I once dated a bloke who immediately identified this doltish streak in me, and chose to exploit it for his own pleasure. An employee of the Department of Social Welfare, as it was then known, he told me that he worked in a particularly secretive and high security section of the department, and should I wish to phone him at work I would need to give a four digit code before being permitted to speak to him.

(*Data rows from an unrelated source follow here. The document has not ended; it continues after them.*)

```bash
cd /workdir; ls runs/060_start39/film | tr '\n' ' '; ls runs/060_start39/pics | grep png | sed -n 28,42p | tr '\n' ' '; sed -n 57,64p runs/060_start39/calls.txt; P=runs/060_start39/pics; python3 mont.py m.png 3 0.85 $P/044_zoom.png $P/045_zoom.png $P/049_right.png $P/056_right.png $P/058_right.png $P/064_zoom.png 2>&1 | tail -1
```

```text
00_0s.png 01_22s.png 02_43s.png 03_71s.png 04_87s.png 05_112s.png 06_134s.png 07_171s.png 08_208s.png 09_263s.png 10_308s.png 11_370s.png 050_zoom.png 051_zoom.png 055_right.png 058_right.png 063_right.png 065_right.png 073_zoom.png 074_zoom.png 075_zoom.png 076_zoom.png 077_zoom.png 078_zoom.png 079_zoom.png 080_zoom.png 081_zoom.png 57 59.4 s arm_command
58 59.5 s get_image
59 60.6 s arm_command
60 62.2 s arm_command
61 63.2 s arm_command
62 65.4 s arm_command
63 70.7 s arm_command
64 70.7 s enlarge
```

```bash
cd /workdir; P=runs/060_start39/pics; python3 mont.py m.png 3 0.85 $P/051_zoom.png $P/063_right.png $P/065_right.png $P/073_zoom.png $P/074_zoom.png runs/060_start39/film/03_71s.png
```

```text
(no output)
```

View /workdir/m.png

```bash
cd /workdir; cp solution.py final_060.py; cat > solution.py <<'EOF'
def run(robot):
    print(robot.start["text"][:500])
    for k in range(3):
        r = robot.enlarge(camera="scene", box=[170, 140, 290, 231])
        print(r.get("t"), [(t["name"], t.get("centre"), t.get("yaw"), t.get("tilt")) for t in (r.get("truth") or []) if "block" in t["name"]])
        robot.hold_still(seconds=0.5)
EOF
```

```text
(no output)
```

Eagerly I wrote the number down on a slip of paper and tucked it into my purse.

The first time I phoned him at work I was met with a gruff voice -

- 'code please'

- 'oh, hang on' (digging in purse) 'OK, 7....4...8....3'

- 'Name please?'. I gave it.

- 'You are such a spaz!! Hahahahahhahaha!' a familiar voice cackled down the phone, 'you believe everything I say! mwahhahahhaha!'

To be fair, I could see the funny side, although the 'it's not you, it's me' speech he delivered a week later outside Trinity was less funny.

Yes my thickness is only outstripped by my gullibility and sometimes I truly believe my inner blonde is screaming to get out. Of course this won't stop me reading above my station in the vain hope that eventually some cleverness will rub off, and perhaps one day I might manage a foray beyond the first page of oh anything by James Joyce.